Все началось с того, что из заключения вернулись реабилитированные поэт и математик Александр Сергеевич Вольпин-Есенин и переводчица, преподавательница английского языка Вера Ивановна Прохорова. Оба были до ареста в компании друзей Локшина. И оба настойчиво твердили везде и всем, что их посадил он.

Писать об этом нелегко. И не потому, что я верю, что Локшин действительно был стукачом, в чем его обвиняла общественность. Напротив, многие факты, по моему глубокому убеждению, свидетельствуют, что это не так. Но, во-первых, очень противно, следуя логике бдительных органов, доказывать, что человек не верблюд. А во-вторых, документальных доказательств нет, есть только косвенные. Впрочем, лишь косвенными доказательствами пользовались и его обвинители.
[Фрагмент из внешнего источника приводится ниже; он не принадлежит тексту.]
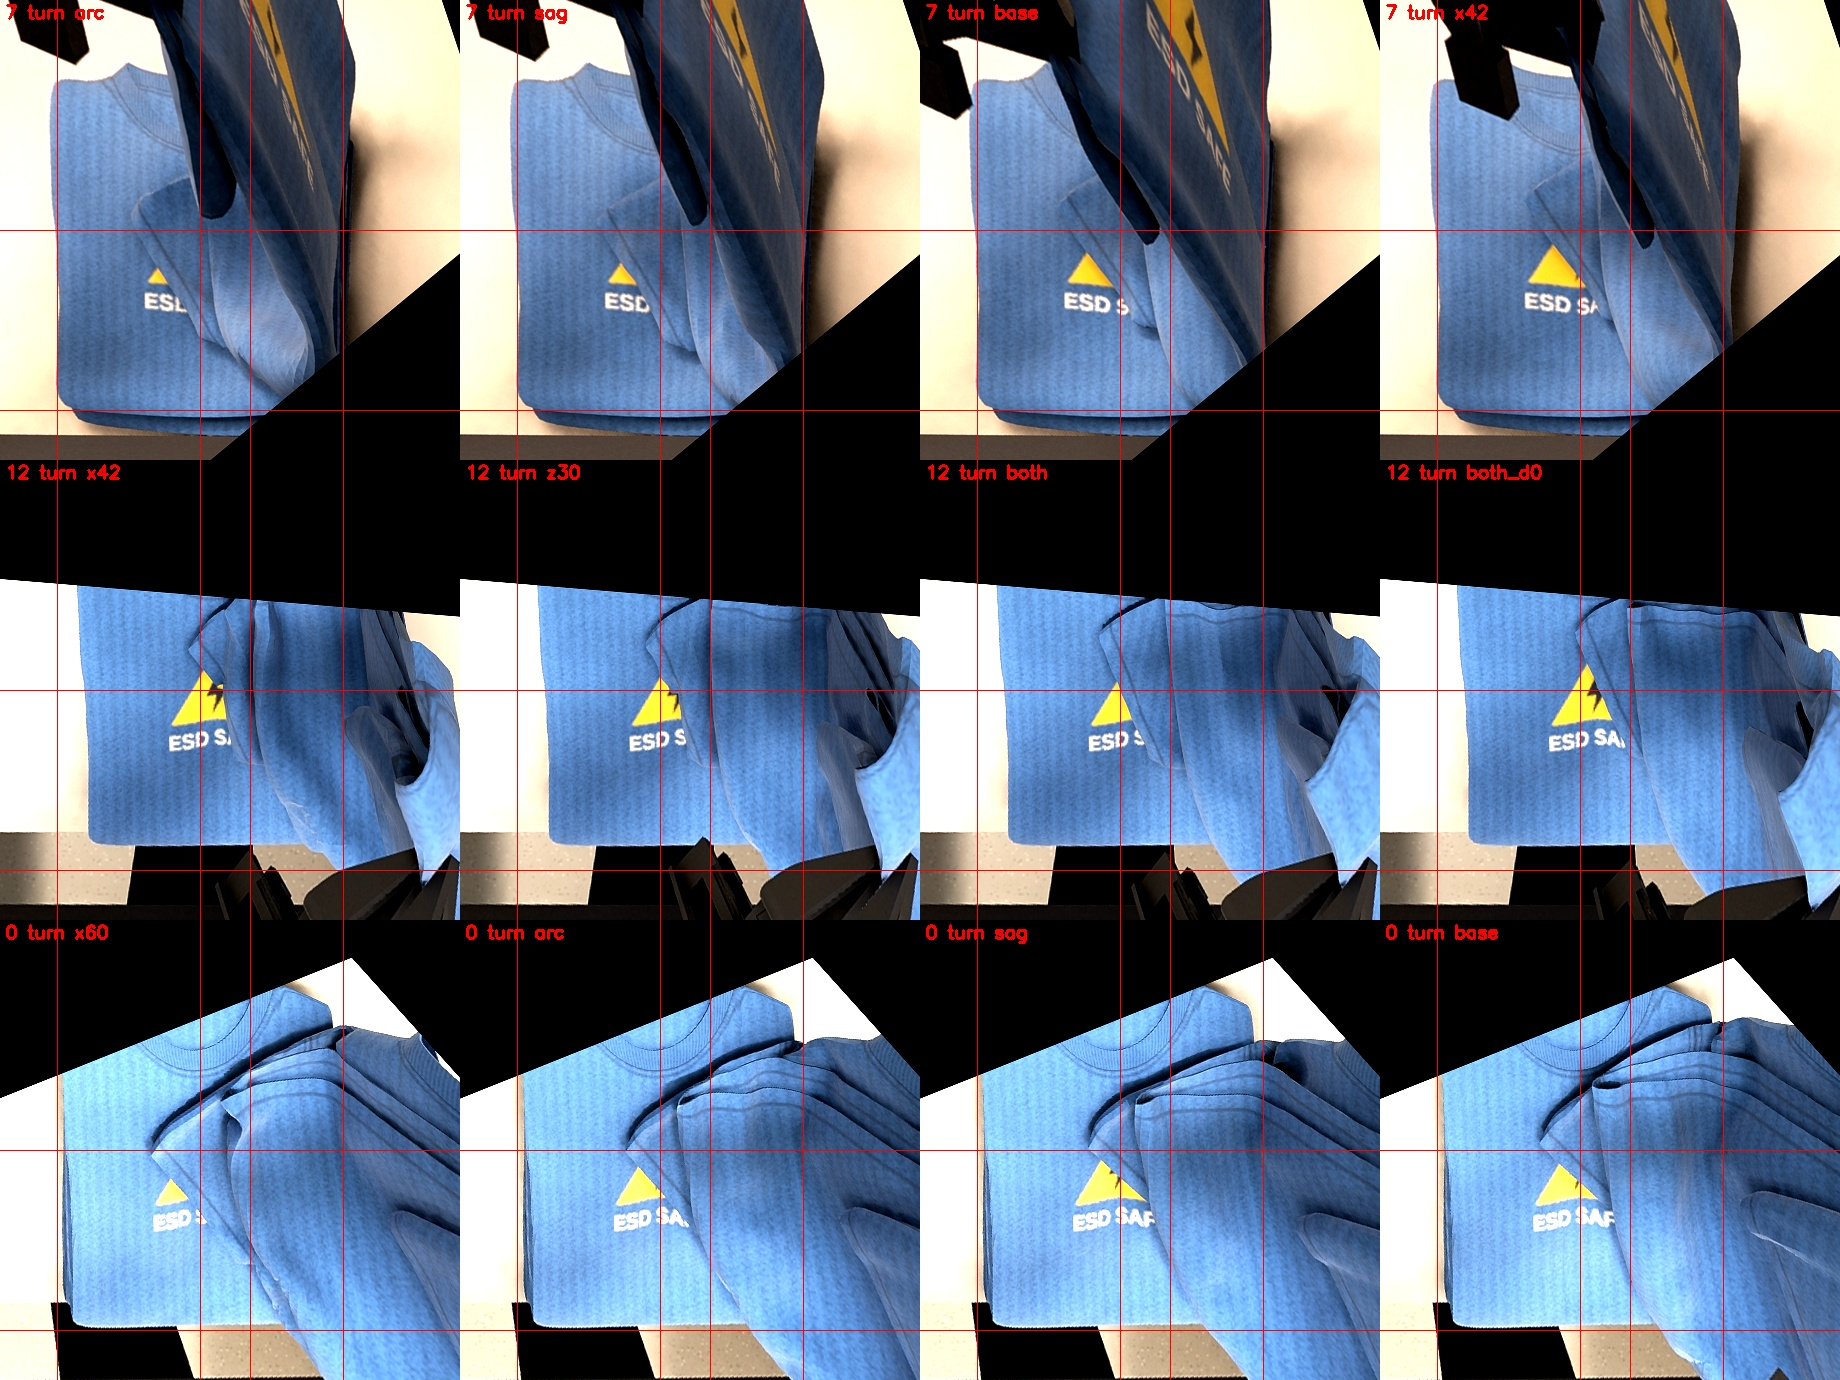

Оба ссылались на то, что следователи приводили им слова, которые, как они якобы хорошо помнят, были сказаны Локшину, причем наедине. Вместе с тем, как вспоминают многие, кто знал и сына знаменитого русского поэта и внучатую племянницу не менее знаменитого русского фабриканта, оба не особенно скрывали свои антисоветские взгляды. Более того, они настолько во всеуслышание декларировали их в больших компаниях, что обоих порой принимали за провокаторов. Сама Прохорова вспоминает, что в ее квартире, где две комнаты "освободились" (выражение самой В. И.) "стараниями "органов", в одной из этих комнат некоторое время жил Святослав Рихтер. "Кстати, - продолжает она, - за ним велась слежка не только в военное время, но и после войны, так как <его> мать была за границей". И вот в этой-то квартире она произносила такое, что мог счесть достойным внимания пресловутых "органов" не один доброхот...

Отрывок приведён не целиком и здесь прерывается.